Figure 7. NO mediates the different roles of glucocorticoids in hippocampus and hypothalamus in regulating HPA axis activity.

Representative imaging of nNOS-positive cells in the hippocampus (left column) and in the PVN regions of the hypothalamus (right column) after 28 days CORT (40 mg/kg, s.c.) or DMSO treatment (A) and the number of nNOS-positive cells (B), n = 4 in DMSO group, n = 5 in CORT group. (C) The concentration of NO in the hippocampus or hypothalamus after 28 days CORT treatment (40 mg/kg, s.c.), n = 4 in DMSO group, n = 5 in CORT group. (D) Western blotting showing CRF levels in the hypothalamus at day 28 of CORT treatment with or without CPTIO or ODQ, n = 4 for each group. CORT/DMSO represented administration of CORT via s.c. plus infusion of DMSO into bilateral DG of the hippocampus, and so on. (E) Western blotting showing CRF levels in the hypothalamus 28 days after infusion of DETA/NONOate, n = 4 for each group. Infusion of DETA/NONOate into the hippocampus increased CRF expression in the hypothalamus (left). Infusion of DETA/NONOate into the PVN regions of hypothalamus did not change the CRF expression in the hypothalamus (right). Arrow heads indicate the location of nearest band in the ladder. (F) Representative imaging of CRF-positive cells (red) and DAPI-labeled cells (blue) in the hypothalamus 28 days after infusion of DETA/NONOate into the hippocampus (upper row) or hypothalamus (bottom row). Note that the CRF signal in the PVN region of the hypothalamus in mice received DETA/NONOate infusion into the hippocampus was stronger. All imaging represent 4 individual mice. Error bars denote SEM, *P<0.05, **P<0.01, ***P<0.001 compared to control group, ^#<0.05, ^##P<0.01, compared to CORT/DMSO group, two-tailed Student's t test in (B, C, E), one-way ANOVA in (D).

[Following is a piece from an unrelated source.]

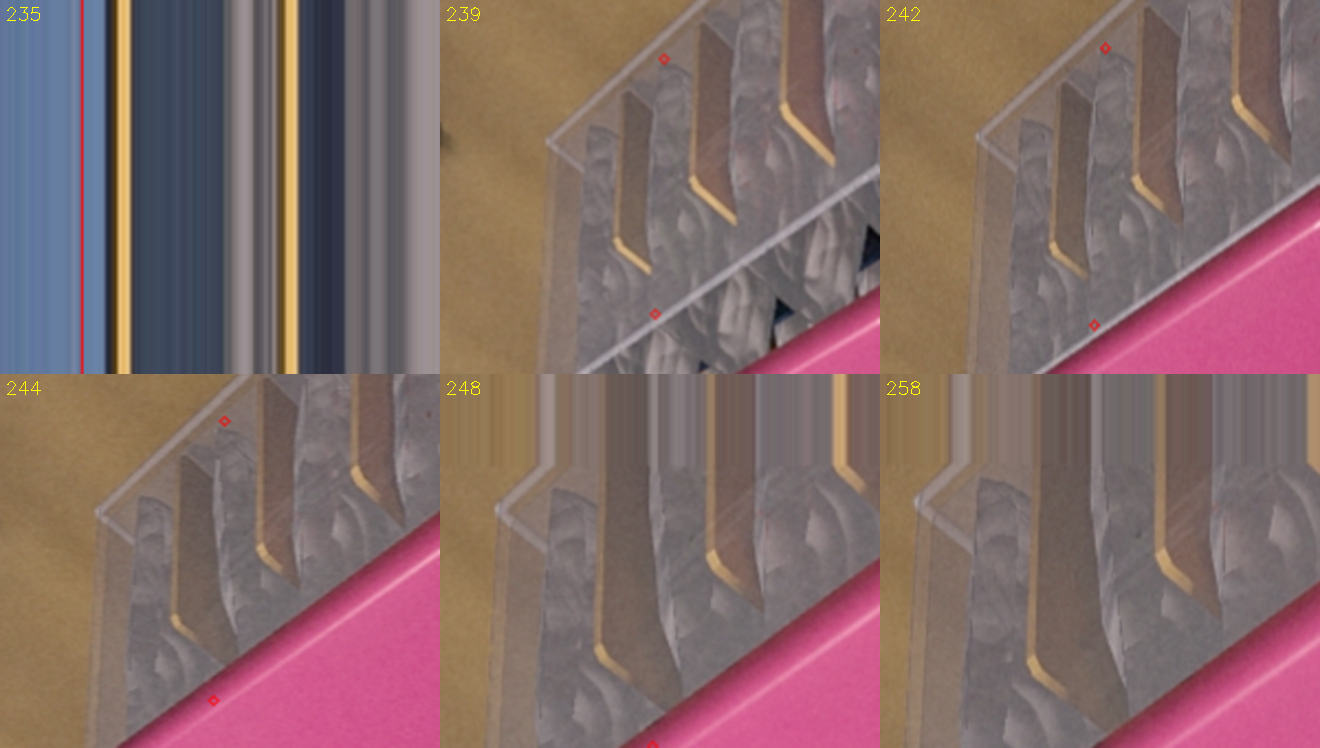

Figure 8. A model showing glucocorticoids plays different roles in the hippocampus and hypothalamus in modulating HPA axis activity under stressful state.

(A) An overview of the design to compare the roles of glucocorticoids in the hippocampus and hypothalamus in HPA axis hyperactivity and depressive-like behaviors. (B) A model describing the different roles of glucocorticoids in the hippocampus and hypothalamus in depression. The Acute stress stimulates glucocorticoids synthesis and releasing in adrenal cortex. Under acute stressful state, when glucocorticoids arriving in the hippocampus or hypothalamus, glucocorticoids exerts negative regulation of the synthesis of CRF in PVN neurons by GR. Under chronic stressful state, glucocorticoids in the hippocampus impair the negative feedback modulation of the synthesis of CRF in PVN neurons in the hypothalamus by disrupting hippocampal GR. However, glucocorticoids in the hypothalamus still exert negative regulation on the synthesis of CRF in PVN neurons. Glucocorticoids in the hippocampus disrupt GR function through MR-nNOS-NO pathway. (−) exerting negative regulation of HPA axis activity; (+) exerting positive regulation of HPA axis activity.